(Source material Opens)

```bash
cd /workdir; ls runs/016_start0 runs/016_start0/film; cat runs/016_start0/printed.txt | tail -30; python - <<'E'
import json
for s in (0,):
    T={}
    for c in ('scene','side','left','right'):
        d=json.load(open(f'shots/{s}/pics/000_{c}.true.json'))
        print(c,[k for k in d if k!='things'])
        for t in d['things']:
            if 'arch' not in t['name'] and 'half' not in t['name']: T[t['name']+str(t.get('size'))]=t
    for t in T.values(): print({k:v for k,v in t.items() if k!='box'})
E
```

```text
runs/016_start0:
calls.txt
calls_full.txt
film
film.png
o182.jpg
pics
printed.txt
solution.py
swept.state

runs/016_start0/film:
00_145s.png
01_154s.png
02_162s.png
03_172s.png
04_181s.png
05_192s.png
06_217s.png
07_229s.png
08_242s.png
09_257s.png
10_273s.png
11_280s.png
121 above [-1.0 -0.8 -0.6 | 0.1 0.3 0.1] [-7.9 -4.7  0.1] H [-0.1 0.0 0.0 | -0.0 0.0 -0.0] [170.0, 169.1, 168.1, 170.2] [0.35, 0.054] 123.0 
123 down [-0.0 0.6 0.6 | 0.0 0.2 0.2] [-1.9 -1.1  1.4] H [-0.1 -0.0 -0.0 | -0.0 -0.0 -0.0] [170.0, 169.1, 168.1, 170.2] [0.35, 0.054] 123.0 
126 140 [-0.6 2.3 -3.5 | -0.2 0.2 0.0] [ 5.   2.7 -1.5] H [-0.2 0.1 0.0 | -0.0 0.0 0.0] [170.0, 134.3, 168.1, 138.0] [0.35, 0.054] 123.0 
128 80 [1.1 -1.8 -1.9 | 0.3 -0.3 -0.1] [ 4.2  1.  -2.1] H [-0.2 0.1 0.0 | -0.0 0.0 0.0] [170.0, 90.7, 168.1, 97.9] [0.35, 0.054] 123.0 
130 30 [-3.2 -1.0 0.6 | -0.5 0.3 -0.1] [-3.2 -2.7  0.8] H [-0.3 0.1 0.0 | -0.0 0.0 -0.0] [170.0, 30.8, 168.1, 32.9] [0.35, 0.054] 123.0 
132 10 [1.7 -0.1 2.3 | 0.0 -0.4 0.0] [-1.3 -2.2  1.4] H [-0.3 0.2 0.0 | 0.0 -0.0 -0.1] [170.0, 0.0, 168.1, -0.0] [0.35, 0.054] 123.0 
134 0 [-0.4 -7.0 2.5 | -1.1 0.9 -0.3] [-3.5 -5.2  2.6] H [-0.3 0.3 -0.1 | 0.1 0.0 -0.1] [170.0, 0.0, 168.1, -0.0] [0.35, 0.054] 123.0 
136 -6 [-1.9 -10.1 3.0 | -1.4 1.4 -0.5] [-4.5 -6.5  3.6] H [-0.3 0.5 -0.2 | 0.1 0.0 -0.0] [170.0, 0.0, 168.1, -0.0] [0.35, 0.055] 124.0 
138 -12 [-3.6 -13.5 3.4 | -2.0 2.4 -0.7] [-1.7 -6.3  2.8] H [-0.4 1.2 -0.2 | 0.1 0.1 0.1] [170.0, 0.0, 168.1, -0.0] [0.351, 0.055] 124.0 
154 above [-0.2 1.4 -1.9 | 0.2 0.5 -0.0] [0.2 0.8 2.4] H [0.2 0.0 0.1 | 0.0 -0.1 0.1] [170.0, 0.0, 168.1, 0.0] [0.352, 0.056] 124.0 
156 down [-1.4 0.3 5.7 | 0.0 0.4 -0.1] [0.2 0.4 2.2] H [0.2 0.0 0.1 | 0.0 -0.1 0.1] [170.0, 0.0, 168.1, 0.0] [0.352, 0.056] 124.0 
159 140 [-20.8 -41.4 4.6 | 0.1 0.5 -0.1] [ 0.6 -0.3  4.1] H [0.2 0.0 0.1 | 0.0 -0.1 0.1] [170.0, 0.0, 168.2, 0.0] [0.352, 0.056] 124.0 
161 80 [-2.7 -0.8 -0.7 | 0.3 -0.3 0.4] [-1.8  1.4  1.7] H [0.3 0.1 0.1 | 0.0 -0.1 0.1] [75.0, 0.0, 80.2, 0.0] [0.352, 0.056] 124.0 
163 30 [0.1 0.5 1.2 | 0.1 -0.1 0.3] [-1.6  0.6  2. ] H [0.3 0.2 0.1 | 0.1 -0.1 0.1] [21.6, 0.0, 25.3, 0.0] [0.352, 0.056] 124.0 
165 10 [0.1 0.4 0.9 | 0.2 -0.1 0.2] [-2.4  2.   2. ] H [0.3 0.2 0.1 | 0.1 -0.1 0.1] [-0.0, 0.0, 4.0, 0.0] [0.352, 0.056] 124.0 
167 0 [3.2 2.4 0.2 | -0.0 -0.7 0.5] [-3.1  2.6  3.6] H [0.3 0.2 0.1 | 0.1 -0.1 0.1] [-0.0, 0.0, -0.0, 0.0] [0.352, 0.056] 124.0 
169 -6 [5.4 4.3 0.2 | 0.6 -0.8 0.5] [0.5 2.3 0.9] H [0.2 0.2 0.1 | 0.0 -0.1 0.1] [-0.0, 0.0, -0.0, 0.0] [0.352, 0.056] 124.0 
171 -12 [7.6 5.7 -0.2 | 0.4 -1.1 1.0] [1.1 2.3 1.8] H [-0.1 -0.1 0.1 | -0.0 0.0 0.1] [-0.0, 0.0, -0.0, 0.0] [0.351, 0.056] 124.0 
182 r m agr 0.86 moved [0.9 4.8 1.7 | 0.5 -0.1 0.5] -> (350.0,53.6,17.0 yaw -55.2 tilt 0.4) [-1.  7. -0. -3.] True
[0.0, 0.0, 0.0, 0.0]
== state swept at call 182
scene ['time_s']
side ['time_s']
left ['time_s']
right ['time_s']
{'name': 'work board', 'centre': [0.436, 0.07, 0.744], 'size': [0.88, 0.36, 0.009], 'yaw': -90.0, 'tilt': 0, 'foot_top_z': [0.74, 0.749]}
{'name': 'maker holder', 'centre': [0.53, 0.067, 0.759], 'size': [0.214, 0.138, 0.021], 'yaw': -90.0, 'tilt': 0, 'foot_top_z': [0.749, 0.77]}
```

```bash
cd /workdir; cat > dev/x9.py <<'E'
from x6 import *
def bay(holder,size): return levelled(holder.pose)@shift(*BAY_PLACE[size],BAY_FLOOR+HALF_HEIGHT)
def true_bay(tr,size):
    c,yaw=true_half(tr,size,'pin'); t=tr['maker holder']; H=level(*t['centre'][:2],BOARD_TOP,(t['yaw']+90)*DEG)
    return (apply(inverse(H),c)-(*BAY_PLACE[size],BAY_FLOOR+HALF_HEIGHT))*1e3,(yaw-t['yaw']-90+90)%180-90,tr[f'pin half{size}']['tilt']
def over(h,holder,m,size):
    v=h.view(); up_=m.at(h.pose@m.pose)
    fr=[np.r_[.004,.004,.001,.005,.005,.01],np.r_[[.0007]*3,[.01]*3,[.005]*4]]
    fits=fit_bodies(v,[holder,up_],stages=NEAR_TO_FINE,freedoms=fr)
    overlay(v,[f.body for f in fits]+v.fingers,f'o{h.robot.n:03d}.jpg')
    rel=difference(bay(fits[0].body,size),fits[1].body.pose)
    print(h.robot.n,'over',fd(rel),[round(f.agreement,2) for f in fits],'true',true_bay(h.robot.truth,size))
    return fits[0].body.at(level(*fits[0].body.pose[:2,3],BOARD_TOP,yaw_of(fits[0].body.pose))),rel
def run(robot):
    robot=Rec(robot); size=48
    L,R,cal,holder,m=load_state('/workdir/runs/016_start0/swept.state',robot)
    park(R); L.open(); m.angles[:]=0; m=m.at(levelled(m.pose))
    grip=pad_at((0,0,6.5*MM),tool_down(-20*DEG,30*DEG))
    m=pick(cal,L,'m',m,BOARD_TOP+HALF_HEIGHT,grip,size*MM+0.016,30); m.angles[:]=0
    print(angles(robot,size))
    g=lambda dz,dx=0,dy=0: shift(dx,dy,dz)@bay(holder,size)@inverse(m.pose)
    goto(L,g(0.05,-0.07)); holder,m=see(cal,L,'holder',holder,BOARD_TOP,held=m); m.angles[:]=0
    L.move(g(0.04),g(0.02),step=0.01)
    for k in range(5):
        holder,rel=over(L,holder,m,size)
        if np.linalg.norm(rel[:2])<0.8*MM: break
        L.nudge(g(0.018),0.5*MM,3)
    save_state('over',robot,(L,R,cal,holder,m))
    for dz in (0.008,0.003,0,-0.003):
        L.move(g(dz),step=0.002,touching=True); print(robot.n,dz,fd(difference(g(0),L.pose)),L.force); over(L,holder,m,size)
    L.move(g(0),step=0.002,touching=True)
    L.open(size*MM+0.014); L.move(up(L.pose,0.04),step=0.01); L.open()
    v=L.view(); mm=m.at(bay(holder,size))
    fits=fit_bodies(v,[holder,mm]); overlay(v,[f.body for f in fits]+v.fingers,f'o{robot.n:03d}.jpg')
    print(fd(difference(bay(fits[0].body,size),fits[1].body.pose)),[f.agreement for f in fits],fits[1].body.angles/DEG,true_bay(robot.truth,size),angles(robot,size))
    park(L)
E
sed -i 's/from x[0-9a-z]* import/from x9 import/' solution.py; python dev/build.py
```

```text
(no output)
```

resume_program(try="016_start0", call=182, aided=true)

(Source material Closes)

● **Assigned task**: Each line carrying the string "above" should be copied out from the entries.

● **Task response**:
121 above [-1.0 -0.8 -0.6 | 0.1 0.3 0.1] [-7.9 -4.7  0.1] H [-0.1 0.0 0.0 | -0.0 0.0 -0.0] [170.0, 169.1, 168.1, 170.2] [0.35, 0.054] 123.0 
154 above [-0.2 1.4 -1.9 | 0.2 0.5 -0.0] [0.2 0.8 2.4] H [0.2 0.0 0.1 | 0.0 -0.1 0.1] [170.0, 0.0, 168.1, 0.0] [0.352, 0.056] 124.0 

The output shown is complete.